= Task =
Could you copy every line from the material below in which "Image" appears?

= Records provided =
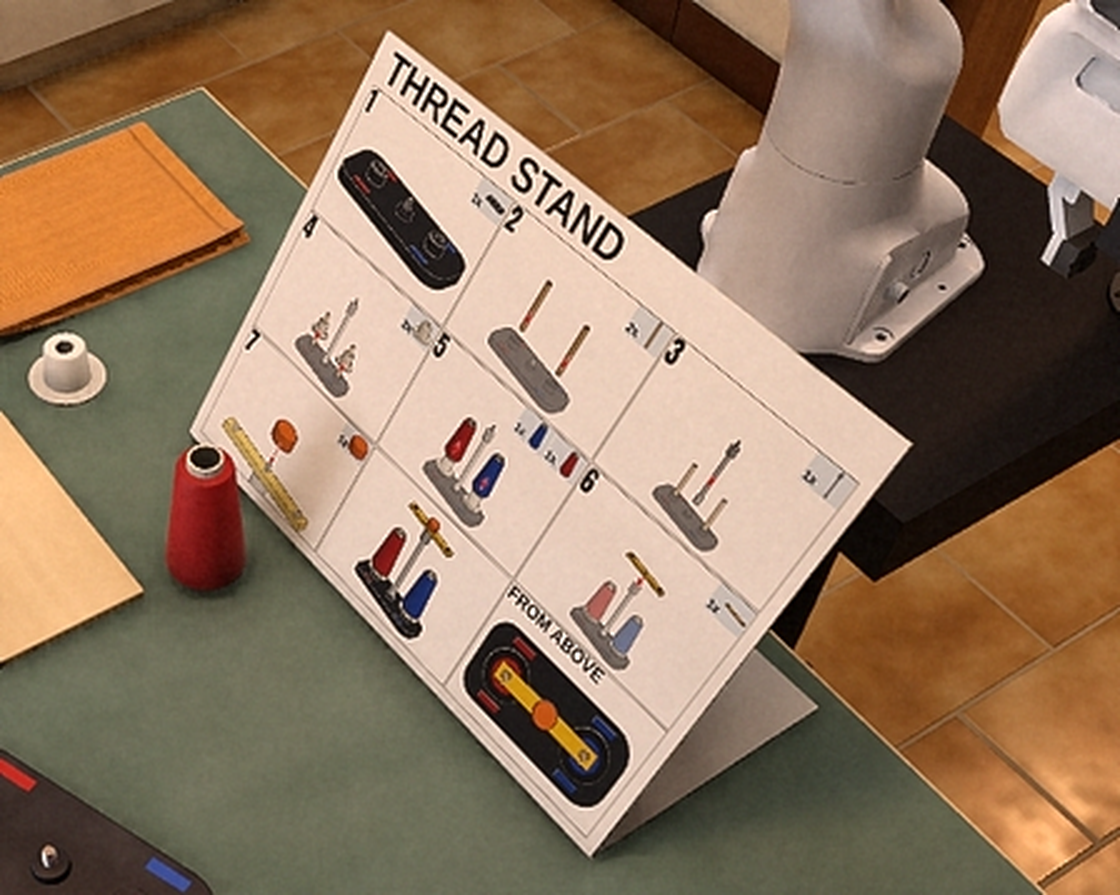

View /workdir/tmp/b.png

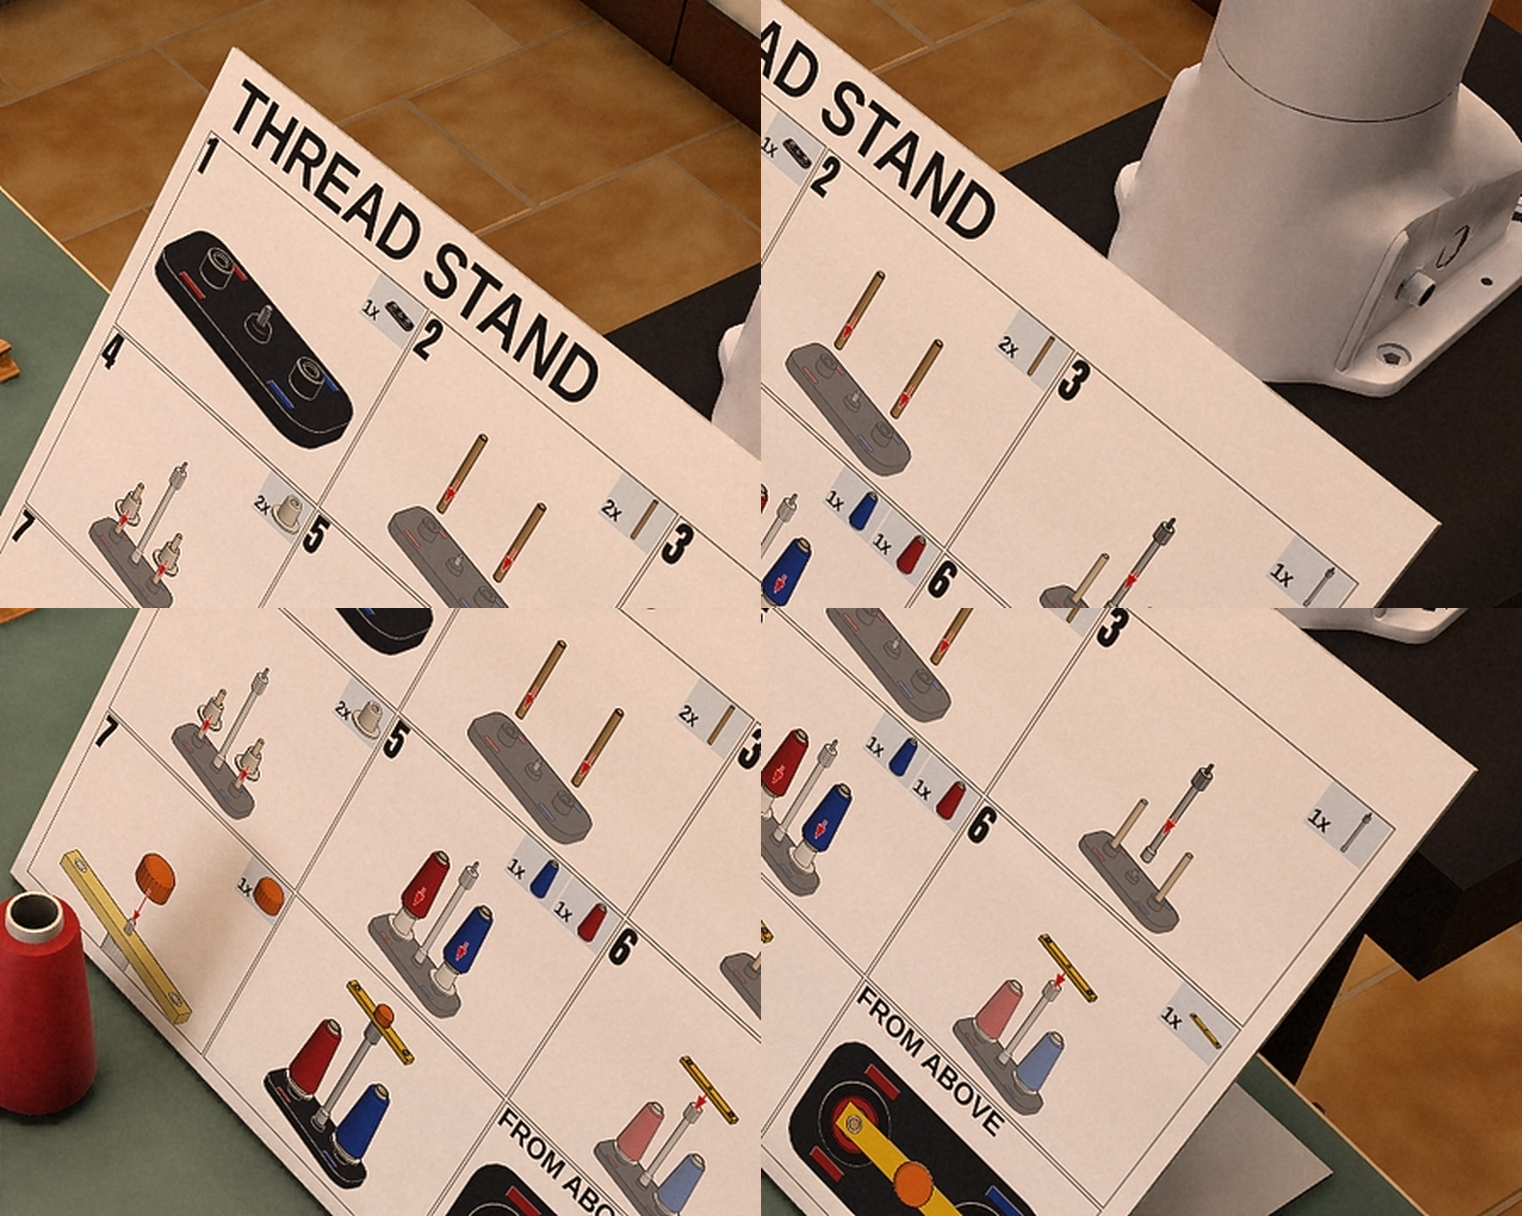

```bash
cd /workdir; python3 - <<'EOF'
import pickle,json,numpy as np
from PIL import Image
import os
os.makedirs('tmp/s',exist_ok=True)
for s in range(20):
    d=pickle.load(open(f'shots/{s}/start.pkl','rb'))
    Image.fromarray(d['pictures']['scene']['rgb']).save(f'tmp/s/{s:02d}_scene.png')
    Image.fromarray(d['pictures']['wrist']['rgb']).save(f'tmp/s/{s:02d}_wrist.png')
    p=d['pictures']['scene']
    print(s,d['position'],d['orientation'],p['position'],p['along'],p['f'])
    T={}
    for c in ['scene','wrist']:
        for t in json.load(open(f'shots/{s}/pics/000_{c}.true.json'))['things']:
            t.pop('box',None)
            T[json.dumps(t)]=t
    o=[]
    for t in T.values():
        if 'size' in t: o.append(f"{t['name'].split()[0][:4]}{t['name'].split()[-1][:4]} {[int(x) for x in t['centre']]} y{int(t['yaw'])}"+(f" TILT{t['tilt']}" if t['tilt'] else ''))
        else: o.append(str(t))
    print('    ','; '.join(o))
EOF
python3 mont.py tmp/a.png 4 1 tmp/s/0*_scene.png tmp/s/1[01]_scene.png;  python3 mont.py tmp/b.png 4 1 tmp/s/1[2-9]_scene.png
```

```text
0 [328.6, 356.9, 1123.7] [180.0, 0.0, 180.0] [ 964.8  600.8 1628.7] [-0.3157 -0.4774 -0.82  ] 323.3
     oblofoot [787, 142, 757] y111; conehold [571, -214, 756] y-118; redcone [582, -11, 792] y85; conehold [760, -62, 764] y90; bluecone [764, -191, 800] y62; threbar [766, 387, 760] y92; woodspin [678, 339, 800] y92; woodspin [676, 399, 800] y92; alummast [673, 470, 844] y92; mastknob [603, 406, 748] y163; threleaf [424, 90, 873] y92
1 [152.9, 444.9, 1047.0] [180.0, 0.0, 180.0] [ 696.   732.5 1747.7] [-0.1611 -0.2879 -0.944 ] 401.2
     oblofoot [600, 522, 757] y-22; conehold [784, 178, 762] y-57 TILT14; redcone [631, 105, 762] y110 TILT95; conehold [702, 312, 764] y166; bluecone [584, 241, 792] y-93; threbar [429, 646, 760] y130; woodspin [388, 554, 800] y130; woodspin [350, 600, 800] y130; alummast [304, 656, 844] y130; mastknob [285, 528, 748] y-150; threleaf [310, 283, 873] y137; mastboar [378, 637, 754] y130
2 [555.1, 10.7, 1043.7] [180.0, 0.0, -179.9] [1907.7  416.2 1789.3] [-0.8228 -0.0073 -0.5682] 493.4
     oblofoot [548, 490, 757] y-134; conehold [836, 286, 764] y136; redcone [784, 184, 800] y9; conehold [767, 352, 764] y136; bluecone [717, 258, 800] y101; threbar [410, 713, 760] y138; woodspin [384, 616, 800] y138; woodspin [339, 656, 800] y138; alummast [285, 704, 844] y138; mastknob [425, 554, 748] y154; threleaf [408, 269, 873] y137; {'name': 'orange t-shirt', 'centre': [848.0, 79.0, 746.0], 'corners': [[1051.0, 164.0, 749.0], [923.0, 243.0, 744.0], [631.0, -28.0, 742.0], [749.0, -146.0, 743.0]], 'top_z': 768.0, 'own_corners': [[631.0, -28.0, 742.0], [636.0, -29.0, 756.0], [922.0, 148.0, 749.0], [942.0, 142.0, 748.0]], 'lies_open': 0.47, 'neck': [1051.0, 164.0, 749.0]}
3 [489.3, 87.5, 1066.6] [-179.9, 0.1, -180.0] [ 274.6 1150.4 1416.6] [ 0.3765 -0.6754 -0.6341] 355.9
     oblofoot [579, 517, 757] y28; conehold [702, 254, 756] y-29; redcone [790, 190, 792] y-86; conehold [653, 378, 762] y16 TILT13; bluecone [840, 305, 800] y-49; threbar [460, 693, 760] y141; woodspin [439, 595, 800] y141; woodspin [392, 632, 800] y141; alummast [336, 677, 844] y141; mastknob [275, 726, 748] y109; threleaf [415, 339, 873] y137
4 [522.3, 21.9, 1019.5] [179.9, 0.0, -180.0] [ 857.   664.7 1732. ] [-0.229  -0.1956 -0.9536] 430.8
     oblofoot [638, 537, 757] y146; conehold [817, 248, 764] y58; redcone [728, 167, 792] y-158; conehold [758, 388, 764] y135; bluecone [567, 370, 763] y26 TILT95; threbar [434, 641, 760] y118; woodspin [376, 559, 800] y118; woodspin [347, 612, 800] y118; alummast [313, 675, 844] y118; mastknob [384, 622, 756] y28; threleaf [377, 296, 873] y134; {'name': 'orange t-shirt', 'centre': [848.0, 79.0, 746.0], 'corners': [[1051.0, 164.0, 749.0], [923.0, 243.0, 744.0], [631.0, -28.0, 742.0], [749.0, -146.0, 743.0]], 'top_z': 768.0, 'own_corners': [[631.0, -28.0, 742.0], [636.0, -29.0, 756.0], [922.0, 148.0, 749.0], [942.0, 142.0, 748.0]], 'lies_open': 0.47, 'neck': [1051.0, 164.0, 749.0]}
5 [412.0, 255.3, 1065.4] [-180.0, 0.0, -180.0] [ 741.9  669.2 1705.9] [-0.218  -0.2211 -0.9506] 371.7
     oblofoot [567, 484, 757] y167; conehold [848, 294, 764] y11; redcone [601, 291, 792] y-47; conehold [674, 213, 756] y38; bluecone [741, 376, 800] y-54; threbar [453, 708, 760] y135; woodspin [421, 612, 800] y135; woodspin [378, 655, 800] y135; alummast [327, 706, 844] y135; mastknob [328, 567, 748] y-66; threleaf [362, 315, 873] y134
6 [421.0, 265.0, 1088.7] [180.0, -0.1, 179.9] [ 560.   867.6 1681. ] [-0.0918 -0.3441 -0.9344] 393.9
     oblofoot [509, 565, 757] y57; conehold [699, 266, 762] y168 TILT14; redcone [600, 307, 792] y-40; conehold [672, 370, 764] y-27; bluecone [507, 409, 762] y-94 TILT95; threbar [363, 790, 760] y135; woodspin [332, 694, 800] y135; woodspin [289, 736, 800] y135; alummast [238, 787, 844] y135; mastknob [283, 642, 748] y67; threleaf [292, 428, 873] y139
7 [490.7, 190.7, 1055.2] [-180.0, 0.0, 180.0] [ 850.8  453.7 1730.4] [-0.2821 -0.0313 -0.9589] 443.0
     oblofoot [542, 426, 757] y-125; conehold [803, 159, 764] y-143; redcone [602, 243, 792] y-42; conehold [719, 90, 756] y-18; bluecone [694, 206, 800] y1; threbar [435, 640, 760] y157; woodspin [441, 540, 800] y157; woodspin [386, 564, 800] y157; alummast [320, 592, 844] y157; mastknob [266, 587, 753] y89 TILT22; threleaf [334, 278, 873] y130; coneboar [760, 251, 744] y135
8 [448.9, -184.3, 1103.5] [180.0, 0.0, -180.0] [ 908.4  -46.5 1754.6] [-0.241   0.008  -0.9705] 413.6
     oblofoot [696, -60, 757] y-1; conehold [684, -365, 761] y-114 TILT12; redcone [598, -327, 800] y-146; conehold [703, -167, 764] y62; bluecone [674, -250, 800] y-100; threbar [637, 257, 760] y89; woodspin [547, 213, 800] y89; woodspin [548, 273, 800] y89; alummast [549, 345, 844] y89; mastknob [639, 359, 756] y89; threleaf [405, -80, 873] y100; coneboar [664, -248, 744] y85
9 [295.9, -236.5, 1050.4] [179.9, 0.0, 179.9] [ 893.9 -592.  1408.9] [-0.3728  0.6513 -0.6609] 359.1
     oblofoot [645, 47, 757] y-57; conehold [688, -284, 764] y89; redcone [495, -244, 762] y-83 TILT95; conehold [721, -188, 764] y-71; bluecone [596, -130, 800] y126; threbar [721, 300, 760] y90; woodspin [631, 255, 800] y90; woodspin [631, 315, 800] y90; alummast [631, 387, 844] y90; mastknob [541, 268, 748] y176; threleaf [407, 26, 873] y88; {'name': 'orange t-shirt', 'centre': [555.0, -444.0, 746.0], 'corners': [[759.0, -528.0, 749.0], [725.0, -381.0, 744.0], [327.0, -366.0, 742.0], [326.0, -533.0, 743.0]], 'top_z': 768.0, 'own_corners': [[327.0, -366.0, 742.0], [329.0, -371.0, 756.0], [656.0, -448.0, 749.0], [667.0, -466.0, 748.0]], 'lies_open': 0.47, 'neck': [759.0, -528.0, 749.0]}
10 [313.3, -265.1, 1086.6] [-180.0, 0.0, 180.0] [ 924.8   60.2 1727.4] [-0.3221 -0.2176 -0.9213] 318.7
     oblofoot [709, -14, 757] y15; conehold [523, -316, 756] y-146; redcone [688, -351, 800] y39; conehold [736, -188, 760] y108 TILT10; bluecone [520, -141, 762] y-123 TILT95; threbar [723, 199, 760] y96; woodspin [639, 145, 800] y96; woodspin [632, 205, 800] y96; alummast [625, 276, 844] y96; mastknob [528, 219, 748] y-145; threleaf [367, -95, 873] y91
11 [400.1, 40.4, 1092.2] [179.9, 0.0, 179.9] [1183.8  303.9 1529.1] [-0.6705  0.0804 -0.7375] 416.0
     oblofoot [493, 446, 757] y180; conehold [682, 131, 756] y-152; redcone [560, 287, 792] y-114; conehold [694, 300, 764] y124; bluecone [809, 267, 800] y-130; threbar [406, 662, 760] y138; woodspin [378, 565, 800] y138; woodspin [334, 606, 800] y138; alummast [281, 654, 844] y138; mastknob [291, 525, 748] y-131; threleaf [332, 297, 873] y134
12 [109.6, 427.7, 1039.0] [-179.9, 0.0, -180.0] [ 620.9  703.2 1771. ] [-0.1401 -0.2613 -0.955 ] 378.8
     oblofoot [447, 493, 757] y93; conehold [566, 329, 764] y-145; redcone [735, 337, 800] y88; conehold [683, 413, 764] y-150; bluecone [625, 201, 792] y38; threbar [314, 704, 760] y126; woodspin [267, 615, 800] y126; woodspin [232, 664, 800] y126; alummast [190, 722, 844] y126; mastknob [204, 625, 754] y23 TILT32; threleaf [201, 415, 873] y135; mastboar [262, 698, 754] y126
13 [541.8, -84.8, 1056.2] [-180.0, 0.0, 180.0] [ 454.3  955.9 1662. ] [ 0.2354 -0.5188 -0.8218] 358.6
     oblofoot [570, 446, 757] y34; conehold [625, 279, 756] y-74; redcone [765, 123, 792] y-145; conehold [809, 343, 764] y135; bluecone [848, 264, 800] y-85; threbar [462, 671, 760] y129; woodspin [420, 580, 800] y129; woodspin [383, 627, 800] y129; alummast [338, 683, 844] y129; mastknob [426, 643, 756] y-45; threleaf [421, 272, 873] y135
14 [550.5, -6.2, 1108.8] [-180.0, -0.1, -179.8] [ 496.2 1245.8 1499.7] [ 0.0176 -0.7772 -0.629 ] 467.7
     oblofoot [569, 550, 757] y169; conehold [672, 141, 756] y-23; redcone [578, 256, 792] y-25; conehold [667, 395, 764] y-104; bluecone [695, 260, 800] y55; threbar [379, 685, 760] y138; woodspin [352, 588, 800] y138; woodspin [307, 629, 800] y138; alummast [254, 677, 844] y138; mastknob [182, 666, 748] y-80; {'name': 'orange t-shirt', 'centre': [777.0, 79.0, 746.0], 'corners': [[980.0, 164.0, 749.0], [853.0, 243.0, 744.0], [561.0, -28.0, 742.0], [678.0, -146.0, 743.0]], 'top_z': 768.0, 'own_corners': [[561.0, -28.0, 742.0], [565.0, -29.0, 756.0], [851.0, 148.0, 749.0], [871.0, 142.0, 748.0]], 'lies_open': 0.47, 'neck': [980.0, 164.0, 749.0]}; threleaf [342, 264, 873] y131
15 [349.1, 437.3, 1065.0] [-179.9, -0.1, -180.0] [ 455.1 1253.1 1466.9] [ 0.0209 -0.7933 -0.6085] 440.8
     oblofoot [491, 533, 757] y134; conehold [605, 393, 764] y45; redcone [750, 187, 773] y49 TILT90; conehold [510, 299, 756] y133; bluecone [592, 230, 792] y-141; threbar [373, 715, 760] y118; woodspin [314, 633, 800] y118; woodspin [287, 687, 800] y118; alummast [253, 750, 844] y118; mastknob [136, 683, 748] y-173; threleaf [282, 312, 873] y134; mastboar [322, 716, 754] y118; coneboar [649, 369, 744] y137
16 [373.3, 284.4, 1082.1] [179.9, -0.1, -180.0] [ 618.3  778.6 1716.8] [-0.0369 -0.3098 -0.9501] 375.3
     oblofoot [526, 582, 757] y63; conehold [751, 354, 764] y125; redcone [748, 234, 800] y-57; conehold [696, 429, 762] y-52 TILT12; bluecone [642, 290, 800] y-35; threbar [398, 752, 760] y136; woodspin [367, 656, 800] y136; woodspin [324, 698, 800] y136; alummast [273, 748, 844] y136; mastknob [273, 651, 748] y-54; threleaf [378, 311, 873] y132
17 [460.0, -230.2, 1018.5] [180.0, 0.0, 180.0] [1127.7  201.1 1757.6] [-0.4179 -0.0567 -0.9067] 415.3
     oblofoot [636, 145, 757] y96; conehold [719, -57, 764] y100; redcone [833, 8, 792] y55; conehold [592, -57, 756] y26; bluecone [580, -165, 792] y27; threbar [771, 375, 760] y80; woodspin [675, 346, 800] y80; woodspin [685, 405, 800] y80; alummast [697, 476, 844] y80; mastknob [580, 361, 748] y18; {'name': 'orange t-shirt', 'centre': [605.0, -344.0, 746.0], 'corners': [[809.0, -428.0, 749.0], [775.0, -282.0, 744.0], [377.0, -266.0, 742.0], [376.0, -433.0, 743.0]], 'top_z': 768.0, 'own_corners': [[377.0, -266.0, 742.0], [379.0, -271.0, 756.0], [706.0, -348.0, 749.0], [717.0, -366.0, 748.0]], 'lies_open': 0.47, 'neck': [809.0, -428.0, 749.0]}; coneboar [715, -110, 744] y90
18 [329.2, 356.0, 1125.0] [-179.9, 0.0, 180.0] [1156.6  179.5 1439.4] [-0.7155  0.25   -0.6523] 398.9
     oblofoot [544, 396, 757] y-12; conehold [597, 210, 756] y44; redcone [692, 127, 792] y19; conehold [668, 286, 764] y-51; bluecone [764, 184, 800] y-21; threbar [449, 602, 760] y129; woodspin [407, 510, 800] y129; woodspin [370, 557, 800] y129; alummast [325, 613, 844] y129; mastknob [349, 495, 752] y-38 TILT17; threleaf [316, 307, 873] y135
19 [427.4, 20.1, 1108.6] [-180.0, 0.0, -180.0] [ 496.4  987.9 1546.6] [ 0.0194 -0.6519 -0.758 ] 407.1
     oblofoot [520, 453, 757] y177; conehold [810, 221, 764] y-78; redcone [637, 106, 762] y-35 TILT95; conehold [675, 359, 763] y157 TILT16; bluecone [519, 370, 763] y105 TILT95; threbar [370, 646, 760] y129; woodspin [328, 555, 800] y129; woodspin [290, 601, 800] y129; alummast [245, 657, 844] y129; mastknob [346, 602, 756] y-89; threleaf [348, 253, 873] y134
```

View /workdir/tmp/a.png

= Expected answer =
from PIL import Image
    Image.fromarray(d['pictures']['scene']['rgb']).save(f'tmp/s/{s:02d}_scene.png')
    Image.fromarray(d['pictures']['wrist']['rgb']).save(f'tmp/s/{s:02d}_wrist.png')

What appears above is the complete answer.